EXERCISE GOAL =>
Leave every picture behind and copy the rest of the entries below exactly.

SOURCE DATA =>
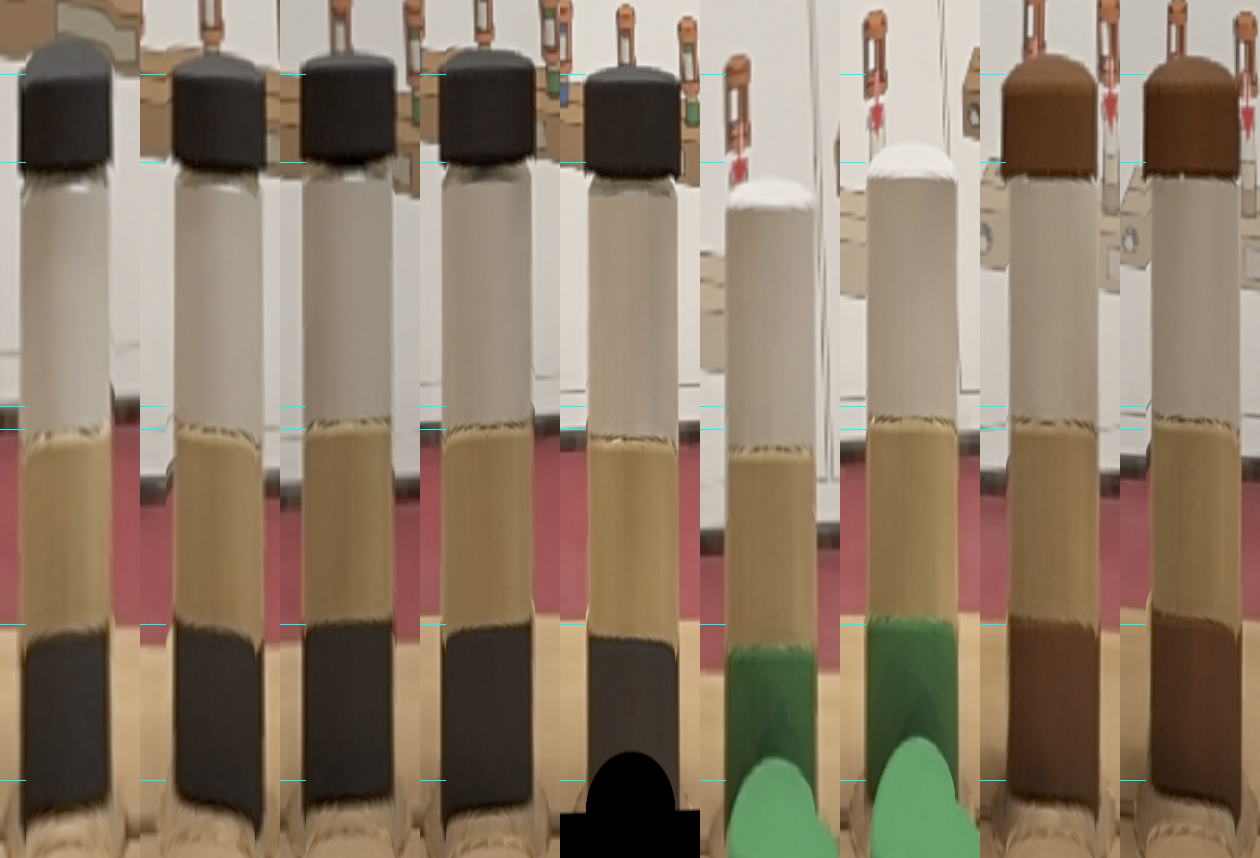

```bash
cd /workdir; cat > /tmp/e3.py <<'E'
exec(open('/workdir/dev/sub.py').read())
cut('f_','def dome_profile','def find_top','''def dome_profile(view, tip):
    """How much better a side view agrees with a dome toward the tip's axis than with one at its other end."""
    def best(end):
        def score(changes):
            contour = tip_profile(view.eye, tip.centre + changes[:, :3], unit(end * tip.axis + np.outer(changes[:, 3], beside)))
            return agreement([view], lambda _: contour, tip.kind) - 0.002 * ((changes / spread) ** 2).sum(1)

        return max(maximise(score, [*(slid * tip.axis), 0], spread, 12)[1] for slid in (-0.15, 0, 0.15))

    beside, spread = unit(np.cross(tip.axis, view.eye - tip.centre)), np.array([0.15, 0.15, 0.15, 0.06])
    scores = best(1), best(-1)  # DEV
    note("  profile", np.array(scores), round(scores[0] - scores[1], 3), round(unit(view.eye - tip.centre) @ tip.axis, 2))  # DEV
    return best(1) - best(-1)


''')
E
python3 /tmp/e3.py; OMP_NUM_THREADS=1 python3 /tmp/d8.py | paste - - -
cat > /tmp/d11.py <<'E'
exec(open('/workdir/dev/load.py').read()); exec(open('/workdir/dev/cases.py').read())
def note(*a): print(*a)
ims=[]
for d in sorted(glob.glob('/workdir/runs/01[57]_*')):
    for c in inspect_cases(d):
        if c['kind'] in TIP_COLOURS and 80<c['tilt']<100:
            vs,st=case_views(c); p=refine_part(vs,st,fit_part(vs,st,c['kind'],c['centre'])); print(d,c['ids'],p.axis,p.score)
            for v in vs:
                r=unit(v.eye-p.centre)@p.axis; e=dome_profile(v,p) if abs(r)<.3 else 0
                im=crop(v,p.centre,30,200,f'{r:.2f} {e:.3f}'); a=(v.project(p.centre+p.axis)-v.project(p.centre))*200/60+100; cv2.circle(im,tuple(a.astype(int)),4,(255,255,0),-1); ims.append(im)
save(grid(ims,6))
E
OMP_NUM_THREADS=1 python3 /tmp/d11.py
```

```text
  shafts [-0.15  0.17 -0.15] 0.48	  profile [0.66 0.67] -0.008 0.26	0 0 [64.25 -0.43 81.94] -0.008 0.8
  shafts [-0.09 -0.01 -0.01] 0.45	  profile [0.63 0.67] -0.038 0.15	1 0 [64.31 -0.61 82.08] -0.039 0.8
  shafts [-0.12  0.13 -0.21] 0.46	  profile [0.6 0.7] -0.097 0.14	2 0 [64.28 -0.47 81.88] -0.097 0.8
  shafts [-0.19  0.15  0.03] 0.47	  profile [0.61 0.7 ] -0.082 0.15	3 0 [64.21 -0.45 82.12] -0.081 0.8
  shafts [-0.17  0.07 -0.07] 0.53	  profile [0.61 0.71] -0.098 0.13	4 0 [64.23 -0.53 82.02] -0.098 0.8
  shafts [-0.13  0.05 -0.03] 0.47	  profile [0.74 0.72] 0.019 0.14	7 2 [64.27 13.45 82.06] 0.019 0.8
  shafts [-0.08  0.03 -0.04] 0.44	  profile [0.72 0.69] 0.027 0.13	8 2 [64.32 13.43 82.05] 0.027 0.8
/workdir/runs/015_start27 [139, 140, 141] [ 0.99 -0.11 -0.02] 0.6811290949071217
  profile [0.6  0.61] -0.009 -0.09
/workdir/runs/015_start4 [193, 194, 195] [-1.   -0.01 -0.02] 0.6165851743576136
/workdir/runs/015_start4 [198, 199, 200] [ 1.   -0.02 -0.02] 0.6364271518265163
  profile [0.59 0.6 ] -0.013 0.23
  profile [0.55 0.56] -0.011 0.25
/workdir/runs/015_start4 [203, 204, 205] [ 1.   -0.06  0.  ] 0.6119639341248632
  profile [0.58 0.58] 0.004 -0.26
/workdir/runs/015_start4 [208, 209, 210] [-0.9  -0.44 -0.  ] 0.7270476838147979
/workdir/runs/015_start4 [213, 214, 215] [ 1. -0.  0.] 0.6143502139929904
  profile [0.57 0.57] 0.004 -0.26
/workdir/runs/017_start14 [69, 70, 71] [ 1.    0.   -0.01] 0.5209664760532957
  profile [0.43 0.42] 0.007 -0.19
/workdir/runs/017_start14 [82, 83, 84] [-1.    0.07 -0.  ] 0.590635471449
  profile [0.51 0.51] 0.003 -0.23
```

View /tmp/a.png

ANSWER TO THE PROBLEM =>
```bash
cd /workdir; cat > /tmp/e3.py <<'E'
exec(open('/workdir/dev/sub.py').read())
cut('f_','def dome_profile','def find_top','''def dome_profile(view, tip):
    """How much better a side view agrees with a dome toward the tip's axis than with one at its other end."""
    def best(end):
        def score(changes):
            contour = tip_profile(view.eye, tip.centre + changes[:, :3], unit(end * tip.axis + np.outer(changes[:, 3], beside)))
            return agreement([view], lambda _: contour, tip.kind) - 0.002 * ((changes / spread) ** 2).sum(1)

        return max(maximise(score, [*(slid * tip.axis), 0], spread, 12)[1] for slid in (-0.15, 0, 0.15))

    beside, spread = unit(np.cross(tip.axis, view.eye - tip.centre)), np.array([0.15, 0.15, 0.15, 0.06])
    scores = best(1), best(-1)  # DEV
    note("  profile", np.array(scores), round(scores[0] - scores[1], 3), round(unit(view.eye - tip.centre) @ tip.axis, 2))  # DEV
    return best(1) - best(-1)


''')
E
python3 /tmp/e3.py; OMP_NUM_THREADS=1 python3 /tmp/d8.py | paste - - -
cat > /tmp/d11.py <<'E'
exec(open('/workdir/dev/load.py').read()); exec(open('/workdir/dev/cases.py').read())
def note(*a): print(*a)
ims=[]
for d in sorted(glob.glob('/workdir/runs/01[57]_*')):
    for c in inspect_cases(d):
        if c['kind'] in TIP_COLOURS and 80<c['tilt']<100:
            vs,st=case_views(c); p=refine_part(vs,st,fit_part(vs,st,c['kind'],c['centre'])); print(d,c['ids'],p.axis,p.score)
            for v in vs:
                r=unit(v.eye-p.centre)@p.axis; e=dome_profile(v,p) if abs(r)<.3 else 0
                im=crop(v,p.centre,30,200,f'{r:.2f} {e:.3f}'); a=(v.project(p.centre+p.axis)-v.project(p.centre))*200/60+100; cv2.circle(im,tuple(a.astype(int)),4,(255,255,0),-1); ims.append(im)
save(grid(ims,6))
E
OMP_NUM_THREADS=1 python3 /tmp/d11.py
```

```text
  shafts [-0.15  0.17 -0.15] 0.48	  profile [0.66 0.67] -0.008 0.26	0 0 [64.25 -0.43 81.94] -0.008 0.8
  shafts [-0.09 -0.01 -0.01] 0.45	  profile [0.63 0.67] -0.038 0.15	1 0 [64.31 -0.61 82.08] -0.039 0.8
  shafts [-0.12  0.13 -0.21] 0.46	  profile [0.6 0.7] -0.097 0.14	2 0 [64.28 -0.47 81.88] -0.097 0.8
  shafts [-0.19  0.15  0.03] 0.47	  profile [0.61 0.7 ] -0.082 0.15	3 0 [64.21 -0.45 82.12] -0.081 0.8
  shafts [-0.17  0.07 -0.07] 0.53	  profile [0.61 0.71] -0.098 0.13	4 0 [64.23 -0.53 82.02] -0.098 0.8
  shafts [-0.13  0.05 -0.03] 0.47	  profile [0.74 0.72] 0.019 0.14	7 2 [64.27 13.45 82.06] 0.019 0.8
  shafts [-0.08  0.03 -0.04] 0.44	  profile [0.72 0.69] 0.027 0.13	8 2 [64.32 13.43 82.05] 0.027 0.8
/workdir/runs/015_start27 [139, 140, 141] [ 0.99 -0.11 -0.02] 0.6811290949071217
  profile [0.6  0.61] -0.009 -0.09
/workdir/runs/015_start4 [193, 194, 195] [-1.   -0.01 -0.02] 0.6165851743576136
/workdir/runs/015_start4 [198, 199, 200] [ 1.   -0.02 -0.02] 0.6364271518265163
  profile [0.59 0.6 ] -0.013 0.23
  profile [0.55 0.56] -0.011 0.25
/workdir/runs/015_start4 [203, 204, 205] [ 1.   -0.06  0.  ] 0.6119639341248632
  profile [0.58 0.58] 0.004 -0.26
/workdir/runs/015_start4 [208, 209, 210] [-0.9  -0.44 -0.  ] 0.7270476838147979
/workdir/runs/015_start4 [213, 214, 215] [ 1. -0.  0.] 0.6143502139929904
  profile [0.57 0.57] 0.004 -0.26
/workdir/runs/017_start14 [69, 70, 71] [ 1.    0.   -0.01] 0.5209664760532957
  profile [0.43 0.42] 0.007 -0.19
/workdir/runs/017_start14 [82, 83, 84] [-1.    0.07 -0.  ] 0.590635471449
  profile [0.51 0.51] 0.003 -0.23
```

View /tmp/a.png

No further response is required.